Each of the agencies already has a large investment in research on TBI and PTSD. The NRAP calls for a new culture of standardization, integration, and sharing of data across all funding agencies. We recognize TBI and PTSD as brain injuries, but the brain tissue we need to study to understand them is in short supply. The NRAP calls for an increased inventory of tissue, blood, and cerebrospinal fluid samples with creation of virtual repositories in the interest of increasing access to these resources for scientific purposes. In contrast to most other neuropsychiatric disorders, TBI and PTSD are the result of injury. Yet, we have no way of knowing after an injury who will recover completely and who will be disabled; even mild symptoms may lead to significant impairment. The NRAP calls for the identification of predictive or diagnostic biomarkers for PTSD and TBI which can be evaluated in clinical trials for their potential to help us better understand treatment response and more effectively match individuals to treatments. Many service members and veterans who develop PTSD respond well to treatment, but too many do not recover. The NRAP will help focus research efforts to improve our understanding of the impact of trauma and ultimately provide better treatments to improve the lives of those who have served as well as the tens of thousands of civilians who are exposed to traumatic events.

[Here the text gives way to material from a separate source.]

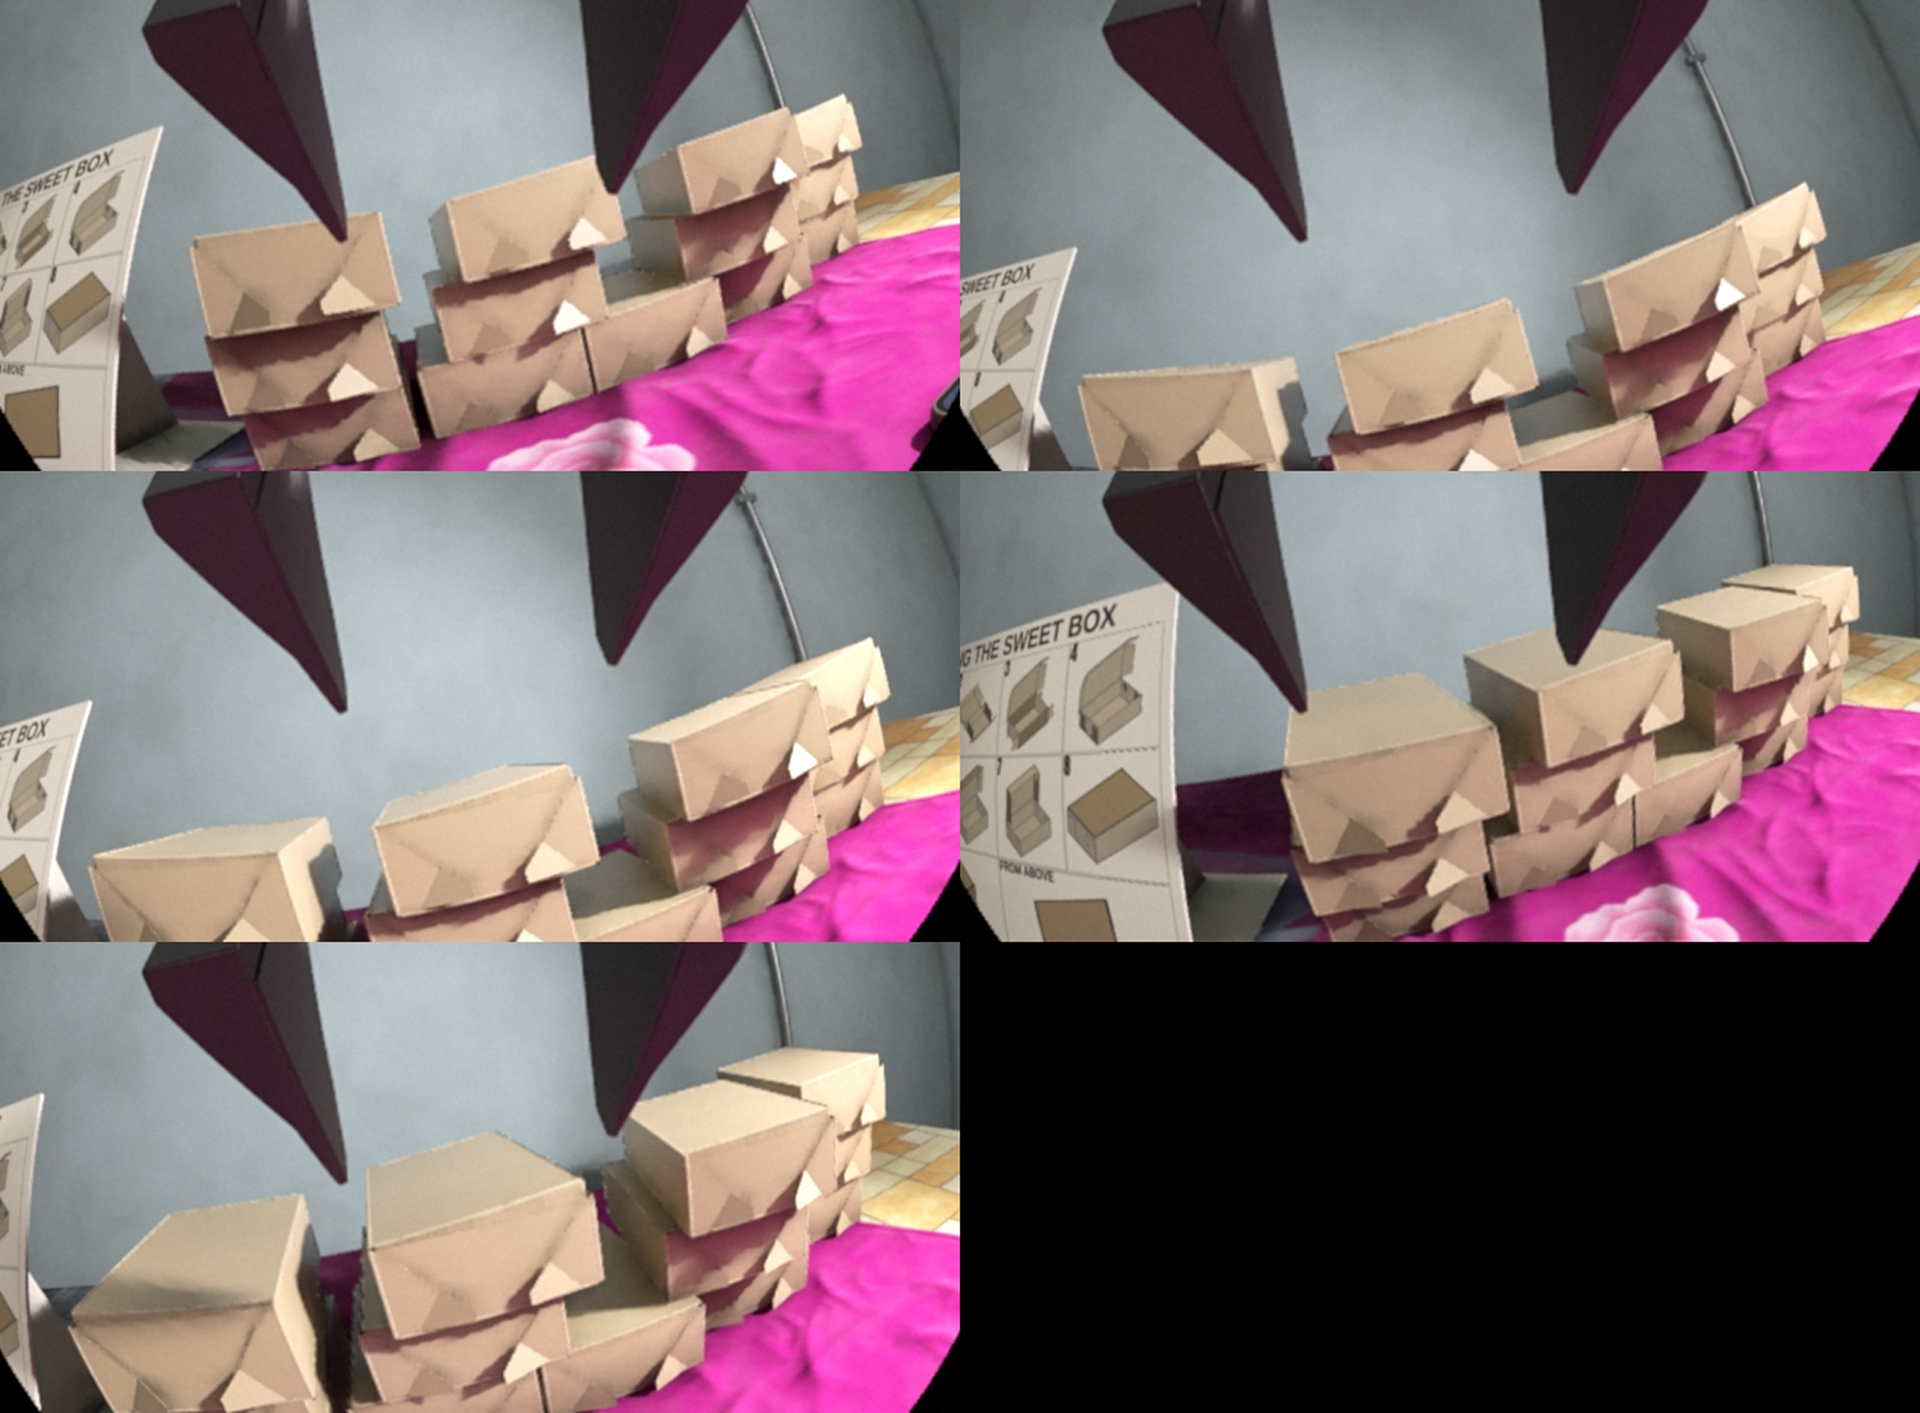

We know that service members and veterans with neuropsychiatric disorders are at increased risk for suicide, but we do not have useful tools with which to predict the individuals at highest risk. The Executive Order called for recruitment by the end of 2012 of 100,000 soldiers to assess risk for suicide. NIMH and the Department of the Army, collaborating on the Army Study to Assess Risk and Resilience in Servicemembers (Army STARRS), completed recruitment of more than 100,000 soldiers last December and is already defining the major predictors of risk for suicide. The NRAP calls for expanding Army STARRS into a long-term longitudinal study, similar to the Framingham study of heart disease, encompassing not just suicide, but PTSD, TBI, and other comorbid conditions.

This is the third time the President has talked about mental health in recent months. In April he announced the BRAIN initiative, in June the National Conversation on Mental Health, and now the NRAP. Taken together, these three announcements define not only the dimensions of a major national health challenge but a potential solution based on (a) better tools for studying brain disorders, (b) better public awareness and broader access to mental health care, and (c) better coordination of research between agencies. The NRAP will serve as a strategic plan for reducing the morbidity and mortality of PTSD and TBI.

The President in Orlando told of the remarkable journey of an Army Ranger, Sergeant First Class Cory Remsburg who was nearly killed by an improvised explosive device in Afghanistan. After months in a coma, dozens of surgeries, and years of rehab, Sergeant Remsburg is now planning for a 42-mile bike race. As the President said in Orlando on Saturday, “The war in Afghanistan may be ending, but for Cory and our disabled vets, the work has only just begun. Cory is 30 years old. His recovery -- like so many of yours -- will last a lifetime. But he won’t give up, because you haven't given up. And when it comes to our work, to making sure that our nation is fulfilling its promises to the men and women who served and sacrificed, America cannot give up either.”

NIMH was founded in 1948, charged by President Truman to address the problems of soldiers and veterans with “combat neurosis.” Now, 65 years later, we have the same charge, to address the same illnesses from a very different war. Fortunately, we have better tools and a better understanding of the problem. But it is important to acknowledge that there is still much we do not know. We can provide better access to current diagnostics and current treatments, but for too many people this will not be enough. As the NRAP makes clear, we will need better science if we are to repay the debt owed to the more than 2 million men and women who have sacrificed for us all.